Florida 7 – Louisville 3
2nd quarter: Tuition increase
Florida’s victory dance doesn’t last long, though. The Gators increased tuition by 12.2 percent, about 4 percent more than the average (which is already too high). The Cardinals do a little better (6 percent), but still far above the rate of inflation. They settle for a field goal before the half.
Florida 7 – Louisville 6
3rd quarter: Net price
Neither team can get within the red zone, so both go for long-shot field goals. No good. Florida’s sticker price of $11,579 and Louisville’s $12,169 make it hard for students to attend without going into debt. They’re scoreless in the third.
Florida 7 – Louisville 6
4th quarter: Debt-to-credential ratio
Louisville only needs a field goal to win it, but this quarter is an all-or-nothing touchdown based on the institution’s ability to graduate students with little debt. Florida plows through the Cardinals, leaving them dejected on the field, with a ratio of $6,086—that’s $10,000 less than Louisville’s (embarrassing) ratio.
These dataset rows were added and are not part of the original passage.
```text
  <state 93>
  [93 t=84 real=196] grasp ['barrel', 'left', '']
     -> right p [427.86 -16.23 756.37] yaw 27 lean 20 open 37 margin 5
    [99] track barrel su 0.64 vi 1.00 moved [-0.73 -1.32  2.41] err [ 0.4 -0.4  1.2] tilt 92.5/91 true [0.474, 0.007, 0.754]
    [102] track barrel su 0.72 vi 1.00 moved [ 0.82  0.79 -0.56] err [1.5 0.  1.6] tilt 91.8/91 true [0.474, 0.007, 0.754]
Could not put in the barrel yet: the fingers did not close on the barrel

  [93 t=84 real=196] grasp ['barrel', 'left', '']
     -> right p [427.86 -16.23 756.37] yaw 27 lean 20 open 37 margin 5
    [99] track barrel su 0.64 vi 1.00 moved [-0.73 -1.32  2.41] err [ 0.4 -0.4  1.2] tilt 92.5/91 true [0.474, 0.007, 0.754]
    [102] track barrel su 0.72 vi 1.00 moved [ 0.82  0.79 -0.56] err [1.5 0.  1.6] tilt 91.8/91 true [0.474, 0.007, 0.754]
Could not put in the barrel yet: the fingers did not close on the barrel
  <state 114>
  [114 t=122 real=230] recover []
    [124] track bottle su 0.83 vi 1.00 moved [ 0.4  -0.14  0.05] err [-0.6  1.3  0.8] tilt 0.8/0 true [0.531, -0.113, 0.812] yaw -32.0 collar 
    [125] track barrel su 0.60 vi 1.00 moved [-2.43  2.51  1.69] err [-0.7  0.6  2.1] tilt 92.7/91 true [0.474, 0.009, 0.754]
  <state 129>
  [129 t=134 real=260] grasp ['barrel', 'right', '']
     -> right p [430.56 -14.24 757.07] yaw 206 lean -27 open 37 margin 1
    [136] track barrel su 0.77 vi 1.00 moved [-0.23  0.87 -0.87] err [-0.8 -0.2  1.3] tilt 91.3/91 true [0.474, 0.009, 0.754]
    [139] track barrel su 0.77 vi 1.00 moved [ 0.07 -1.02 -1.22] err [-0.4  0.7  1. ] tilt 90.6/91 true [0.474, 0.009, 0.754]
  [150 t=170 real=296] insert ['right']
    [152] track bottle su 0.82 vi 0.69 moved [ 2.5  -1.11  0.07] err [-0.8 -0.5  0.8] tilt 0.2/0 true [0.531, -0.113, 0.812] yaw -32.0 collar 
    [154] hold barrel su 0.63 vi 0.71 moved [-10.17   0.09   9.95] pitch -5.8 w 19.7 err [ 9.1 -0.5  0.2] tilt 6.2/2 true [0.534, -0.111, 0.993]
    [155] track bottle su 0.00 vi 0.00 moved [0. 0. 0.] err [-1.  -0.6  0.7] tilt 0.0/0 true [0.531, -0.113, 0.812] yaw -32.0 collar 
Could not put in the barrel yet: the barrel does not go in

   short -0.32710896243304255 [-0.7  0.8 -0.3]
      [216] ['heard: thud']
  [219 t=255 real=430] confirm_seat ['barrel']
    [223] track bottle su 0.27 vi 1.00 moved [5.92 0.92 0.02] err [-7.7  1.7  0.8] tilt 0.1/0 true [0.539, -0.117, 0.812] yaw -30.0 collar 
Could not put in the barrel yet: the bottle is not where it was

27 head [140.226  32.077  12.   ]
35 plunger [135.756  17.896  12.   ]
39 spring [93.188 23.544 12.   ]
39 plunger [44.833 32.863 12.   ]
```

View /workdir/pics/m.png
Final score: Florida 14 – Louisville 6
Methodology
1st quarter: Student loan default rate
- Field goal: Lower than the averages, (7.9 percent for public, four-year schools and 7.3 percent for private, four-years).
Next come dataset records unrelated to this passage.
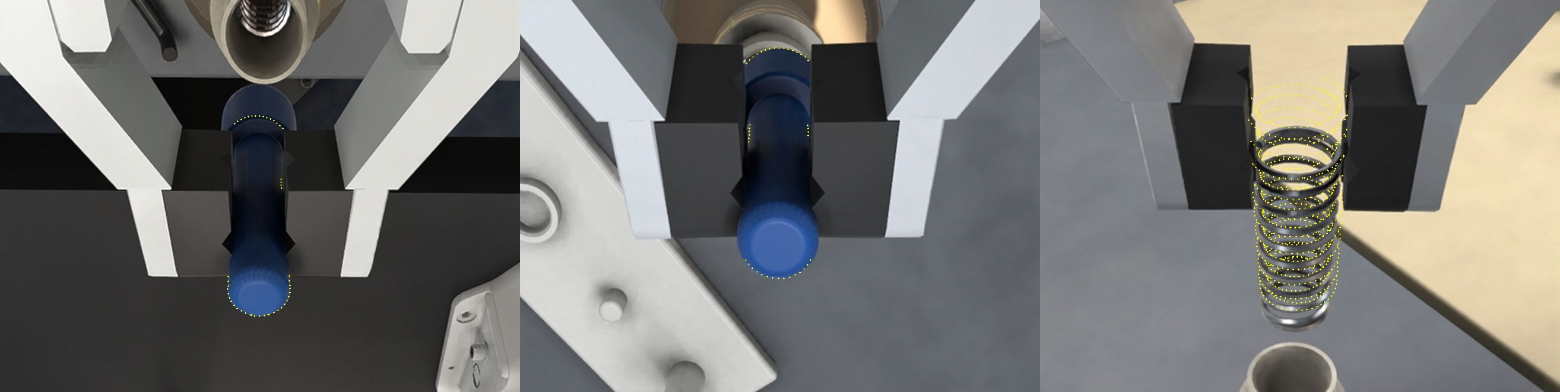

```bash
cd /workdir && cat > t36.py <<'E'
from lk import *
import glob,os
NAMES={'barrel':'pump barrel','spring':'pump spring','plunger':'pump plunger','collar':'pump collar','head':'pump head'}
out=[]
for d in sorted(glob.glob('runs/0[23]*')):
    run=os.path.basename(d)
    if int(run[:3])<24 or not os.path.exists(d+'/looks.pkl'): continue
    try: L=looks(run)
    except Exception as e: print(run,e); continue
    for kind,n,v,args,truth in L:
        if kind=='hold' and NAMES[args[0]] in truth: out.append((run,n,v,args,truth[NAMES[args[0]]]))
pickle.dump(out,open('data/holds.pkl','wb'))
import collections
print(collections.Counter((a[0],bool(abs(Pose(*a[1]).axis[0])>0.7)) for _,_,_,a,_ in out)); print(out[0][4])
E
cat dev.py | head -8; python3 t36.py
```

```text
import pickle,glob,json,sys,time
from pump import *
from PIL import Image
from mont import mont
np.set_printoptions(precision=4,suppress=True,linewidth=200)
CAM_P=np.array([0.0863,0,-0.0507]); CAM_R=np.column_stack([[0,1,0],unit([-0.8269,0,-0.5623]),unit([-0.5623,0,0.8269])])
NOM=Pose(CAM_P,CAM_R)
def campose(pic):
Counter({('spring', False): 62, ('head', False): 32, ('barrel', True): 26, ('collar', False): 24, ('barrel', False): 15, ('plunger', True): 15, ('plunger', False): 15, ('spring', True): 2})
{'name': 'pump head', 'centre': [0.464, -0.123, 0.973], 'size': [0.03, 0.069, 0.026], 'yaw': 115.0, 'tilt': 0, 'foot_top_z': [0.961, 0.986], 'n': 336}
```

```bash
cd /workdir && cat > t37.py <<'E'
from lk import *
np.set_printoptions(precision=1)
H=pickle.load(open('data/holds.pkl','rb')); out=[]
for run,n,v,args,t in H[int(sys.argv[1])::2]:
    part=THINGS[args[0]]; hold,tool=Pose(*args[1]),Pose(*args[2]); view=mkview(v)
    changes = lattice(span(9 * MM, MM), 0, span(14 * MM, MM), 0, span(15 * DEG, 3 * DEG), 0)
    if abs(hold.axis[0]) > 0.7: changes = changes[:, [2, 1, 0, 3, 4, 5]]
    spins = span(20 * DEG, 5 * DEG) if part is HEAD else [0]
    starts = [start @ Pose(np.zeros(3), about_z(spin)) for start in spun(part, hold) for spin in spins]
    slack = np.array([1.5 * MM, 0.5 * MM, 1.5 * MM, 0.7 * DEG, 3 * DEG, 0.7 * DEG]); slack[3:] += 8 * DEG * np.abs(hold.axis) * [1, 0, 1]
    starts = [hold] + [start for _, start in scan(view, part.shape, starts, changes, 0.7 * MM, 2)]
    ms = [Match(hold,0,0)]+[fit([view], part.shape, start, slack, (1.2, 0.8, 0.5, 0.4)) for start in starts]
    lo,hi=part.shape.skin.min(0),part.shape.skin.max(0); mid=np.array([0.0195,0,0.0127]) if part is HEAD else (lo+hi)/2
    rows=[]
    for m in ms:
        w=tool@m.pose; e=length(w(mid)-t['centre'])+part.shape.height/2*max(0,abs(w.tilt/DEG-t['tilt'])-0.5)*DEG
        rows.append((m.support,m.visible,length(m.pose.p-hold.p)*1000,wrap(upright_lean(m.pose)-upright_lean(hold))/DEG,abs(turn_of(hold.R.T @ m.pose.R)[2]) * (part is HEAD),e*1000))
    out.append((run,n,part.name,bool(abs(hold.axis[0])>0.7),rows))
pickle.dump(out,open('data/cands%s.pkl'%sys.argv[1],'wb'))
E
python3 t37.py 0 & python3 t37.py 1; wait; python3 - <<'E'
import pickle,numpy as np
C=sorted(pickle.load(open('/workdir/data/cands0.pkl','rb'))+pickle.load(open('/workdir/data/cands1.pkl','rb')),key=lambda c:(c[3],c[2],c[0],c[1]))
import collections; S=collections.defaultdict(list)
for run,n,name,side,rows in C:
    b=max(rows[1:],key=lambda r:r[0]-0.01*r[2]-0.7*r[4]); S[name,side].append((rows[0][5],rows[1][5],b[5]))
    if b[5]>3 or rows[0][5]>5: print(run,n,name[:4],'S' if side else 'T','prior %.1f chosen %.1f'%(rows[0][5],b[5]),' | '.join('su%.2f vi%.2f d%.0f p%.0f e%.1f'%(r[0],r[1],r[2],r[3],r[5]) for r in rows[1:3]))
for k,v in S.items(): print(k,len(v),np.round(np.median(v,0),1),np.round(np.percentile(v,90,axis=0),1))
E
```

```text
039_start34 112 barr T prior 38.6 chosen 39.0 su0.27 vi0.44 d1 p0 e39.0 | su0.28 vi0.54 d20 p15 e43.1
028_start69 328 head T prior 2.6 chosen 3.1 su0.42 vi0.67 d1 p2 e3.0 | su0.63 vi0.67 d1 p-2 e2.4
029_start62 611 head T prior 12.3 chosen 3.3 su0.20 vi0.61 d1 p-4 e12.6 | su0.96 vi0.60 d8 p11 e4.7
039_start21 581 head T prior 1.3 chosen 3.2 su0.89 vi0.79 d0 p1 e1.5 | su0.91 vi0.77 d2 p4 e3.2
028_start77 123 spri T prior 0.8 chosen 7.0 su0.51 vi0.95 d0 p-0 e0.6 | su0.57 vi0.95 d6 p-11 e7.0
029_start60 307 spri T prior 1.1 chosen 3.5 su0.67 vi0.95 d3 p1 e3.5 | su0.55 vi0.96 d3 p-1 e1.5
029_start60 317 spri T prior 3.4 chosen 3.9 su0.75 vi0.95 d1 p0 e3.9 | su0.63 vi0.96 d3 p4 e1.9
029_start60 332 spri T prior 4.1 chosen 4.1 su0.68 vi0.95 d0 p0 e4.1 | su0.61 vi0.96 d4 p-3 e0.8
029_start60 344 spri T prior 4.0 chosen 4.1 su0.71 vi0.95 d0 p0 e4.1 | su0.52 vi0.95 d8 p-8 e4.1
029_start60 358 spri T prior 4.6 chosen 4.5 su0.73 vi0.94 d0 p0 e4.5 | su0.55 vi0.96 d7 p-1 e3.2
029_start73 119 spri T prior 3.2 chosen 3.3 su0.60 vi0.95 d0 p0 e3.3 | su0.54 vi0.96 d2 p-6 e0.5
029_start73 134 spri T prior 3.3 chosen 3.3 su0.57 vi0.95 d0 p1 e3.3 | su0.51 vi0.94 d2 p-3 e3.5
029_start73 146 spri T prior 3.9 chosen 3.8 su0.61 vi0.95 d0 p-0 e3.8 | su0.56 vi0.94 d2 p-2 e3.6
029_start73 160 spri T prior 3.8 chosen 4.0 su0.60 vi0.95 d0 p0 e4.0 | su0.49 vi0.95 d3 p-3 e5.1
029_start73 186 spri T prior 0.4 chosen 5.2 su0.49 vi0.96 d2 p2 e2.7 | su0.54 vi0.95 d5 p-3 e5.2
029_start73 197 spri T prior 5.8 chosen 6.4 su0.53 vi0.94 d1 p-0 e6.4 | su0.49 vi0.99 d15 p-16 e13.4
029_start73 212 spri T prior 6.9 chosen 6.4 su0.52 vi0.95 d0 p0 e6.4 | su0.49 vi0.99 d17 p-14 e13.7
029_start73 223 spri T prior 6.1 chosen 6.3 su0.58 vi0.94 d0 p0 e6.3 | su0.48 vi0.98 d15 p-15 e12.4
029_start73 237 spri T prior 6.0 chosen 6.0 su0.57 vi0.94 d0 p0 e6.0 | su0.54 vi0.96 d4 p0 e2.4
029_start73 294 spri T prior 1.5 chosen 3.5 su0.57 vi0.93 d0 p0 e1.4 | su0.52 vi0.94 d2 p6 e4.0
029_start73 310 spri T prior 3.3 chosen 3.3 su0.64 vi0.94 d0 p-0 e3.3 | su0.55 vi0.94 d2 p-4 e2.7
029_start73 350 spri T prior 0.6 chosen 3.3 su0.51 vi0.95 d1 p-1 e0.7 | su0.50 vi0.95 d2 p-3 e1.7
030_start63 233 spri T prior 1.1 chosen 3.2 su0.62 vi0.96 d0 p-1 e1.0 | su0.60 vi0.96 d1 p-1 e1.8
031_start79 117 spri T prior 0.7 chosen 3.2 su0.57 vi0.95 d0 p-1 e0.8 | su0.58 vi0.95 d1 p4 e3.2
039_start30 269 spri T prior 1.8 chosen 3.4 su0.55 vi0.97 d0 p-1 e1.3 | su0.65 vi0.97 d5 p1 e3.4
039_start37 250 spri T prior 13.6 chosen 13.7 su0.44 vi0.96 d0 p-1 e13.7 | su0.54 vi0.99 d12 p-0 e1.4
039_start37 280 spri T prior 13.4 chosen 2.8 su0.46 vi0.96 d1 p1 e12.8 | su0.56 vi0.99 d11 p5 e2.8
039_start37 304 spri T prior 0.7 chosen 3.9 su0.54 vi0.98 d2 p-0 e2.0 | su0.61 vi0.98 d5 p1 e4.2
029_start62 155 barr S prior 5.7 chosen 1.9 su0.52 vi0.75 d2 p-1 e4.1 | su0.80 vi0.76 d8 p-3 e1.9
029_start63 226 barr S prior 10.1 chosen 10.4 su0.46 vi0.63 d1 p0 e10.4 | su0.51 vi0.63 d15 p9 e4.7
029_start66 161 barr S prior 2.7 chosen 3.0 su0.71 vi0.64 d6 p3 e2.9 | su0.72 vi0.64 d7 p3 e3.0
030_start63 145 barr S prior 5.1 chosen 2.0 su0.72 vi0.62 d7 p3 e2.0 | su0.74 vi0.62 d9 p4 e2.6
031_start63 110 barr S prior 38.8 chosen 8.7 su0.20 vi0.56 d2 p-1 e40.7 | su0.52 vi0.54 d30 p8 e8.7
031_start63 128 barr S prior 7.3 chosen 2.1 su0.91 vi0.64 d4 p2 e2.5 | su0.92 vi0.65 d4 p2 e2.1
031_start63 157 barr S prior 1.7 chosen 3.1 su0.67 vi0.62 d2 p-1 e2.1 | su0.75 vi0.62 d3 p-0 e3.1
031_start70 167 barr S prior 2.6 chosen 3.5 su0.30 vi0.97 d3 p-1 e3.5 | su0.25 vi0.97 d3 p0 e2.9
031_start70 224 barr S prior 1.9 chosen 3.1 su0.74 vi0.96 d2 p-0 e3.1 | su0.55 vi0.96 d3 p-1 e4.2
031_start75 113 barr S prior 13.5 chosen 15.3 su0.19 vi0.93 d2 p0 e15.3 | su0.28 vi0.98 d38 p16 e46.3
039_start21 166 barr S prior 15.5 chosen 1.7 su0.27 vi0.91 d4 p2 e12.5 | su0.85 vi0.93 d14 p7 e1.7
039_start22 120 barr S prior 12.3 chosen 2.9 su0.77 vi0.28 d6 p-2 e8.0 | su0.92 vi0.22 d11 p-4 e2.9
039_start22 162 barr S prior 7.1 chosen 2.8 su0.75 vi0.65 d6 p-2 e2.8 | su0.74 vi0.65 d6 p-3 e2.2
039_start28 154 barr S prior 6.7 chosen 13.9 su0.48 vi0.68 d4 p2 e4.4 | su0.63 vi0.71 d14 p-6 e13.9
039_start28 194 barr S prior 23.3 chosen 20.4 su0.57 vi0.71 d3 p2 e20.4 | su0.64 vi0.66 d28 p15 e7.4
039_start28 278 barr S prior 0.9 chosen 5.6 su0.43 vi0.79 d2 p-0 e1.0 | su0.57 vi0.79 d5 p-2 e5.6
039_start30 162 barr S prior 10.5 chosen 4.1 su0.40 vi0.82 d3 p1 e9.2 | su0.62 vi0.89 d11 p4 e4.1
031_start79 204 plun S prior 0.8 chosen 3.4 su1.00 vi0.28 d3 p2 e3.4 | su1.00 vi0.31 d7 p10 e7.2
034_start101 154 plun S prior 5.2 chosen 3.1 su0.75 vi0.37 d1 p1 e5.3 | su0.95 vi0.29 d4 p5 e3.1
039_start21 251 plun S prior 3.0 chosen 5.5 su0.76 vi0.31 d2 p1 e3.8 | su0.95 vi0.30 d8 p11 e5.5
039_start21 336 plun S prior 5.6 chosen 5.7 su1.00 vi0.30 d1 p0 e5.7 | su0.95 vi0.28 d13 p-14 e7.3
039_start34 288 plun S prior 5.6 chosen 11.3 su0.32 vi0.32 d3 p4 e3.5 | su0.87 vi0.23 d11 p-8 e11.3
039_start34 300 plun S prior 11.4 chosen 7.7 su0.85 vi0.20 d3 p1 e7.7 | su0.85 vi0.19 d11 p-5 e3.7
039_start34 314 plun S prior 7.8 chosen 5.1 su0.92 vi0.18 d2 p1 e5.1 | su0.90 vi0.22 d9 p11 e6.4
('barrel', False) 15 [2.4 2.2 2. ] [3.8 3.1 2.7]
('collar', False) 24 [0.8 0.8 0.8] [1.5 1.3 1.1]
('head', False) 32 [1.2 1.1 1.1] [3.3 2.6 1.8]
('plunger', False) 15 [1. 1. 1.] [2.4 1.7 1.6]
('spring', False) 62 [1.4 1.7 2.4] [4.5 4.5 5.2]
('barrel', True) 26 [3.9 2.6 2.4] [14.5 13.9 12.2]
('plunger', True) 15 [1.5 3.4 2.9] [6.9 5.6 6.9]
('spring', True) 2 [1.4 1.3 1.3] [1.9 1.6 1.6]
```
- Touchdown: Lower than average national bank card default rate, 3.58 percent.
2nd quarter: Tuition increase
- Field goal: Lower than the averages, (8.3 percent for public, four-year institutions and 4.5 percent for private, four-years.)
- Touchdown: Lower than the rate of inflation, 1.8 percent.
3rd quarter: Net price
- Field goal: Lower than the average, ($10,080 for public, four-year universities and $21,020 for private, four-years.)
- Touchdown: Lower than the first-year Stafford loan limit of $5,500.
4th quarter: Debt-to-credential ratio
- A touchdown goes to the team with the lowest ratio.
Complete details on our methodology can be found here. Check back tomorrow for the Fiesta Bowl, plus the National Championship next week. If you missed them, the Rose and Orange bowls are already available.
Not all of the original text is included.